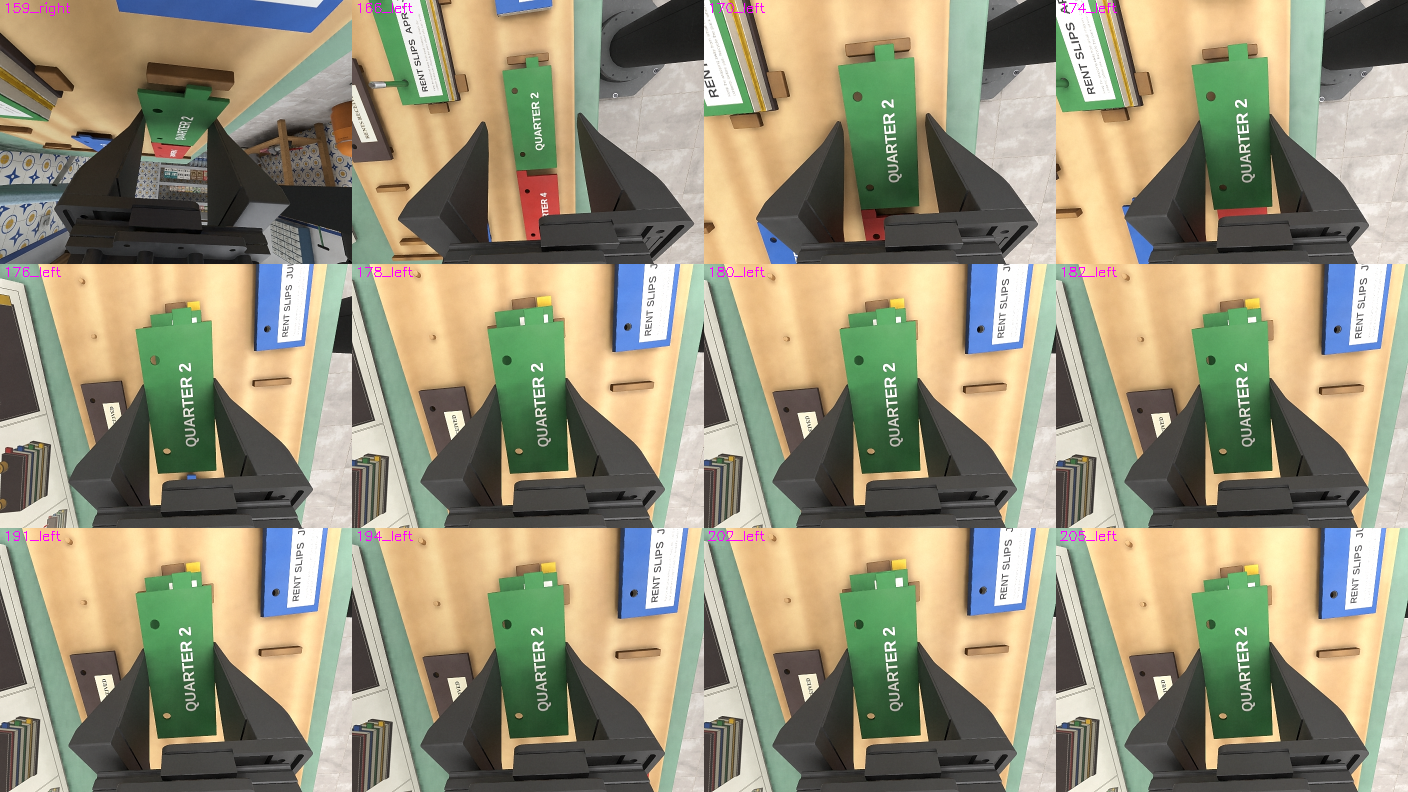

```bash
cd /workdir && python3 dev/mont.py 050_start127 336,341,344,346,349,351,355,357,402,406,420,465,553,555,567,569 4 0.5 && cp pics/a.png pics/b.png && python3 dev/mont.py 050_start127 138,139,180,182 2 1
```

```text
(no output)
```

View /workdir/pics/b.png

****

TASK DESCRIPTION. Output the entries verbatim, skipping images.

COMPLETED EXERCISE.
```bash
cd /workdir && python3 dev/mont.py 050_start127 336,341,344,346,349,351,355,357,402,406,420,465,553,555,567,569 4 0.5 && cp pics/a.png pics/b.png && python3 dev/mont.py 050_start127 138,139,180,182 2 1
```

```text
(no output)
```

View /workdir/pics/b.png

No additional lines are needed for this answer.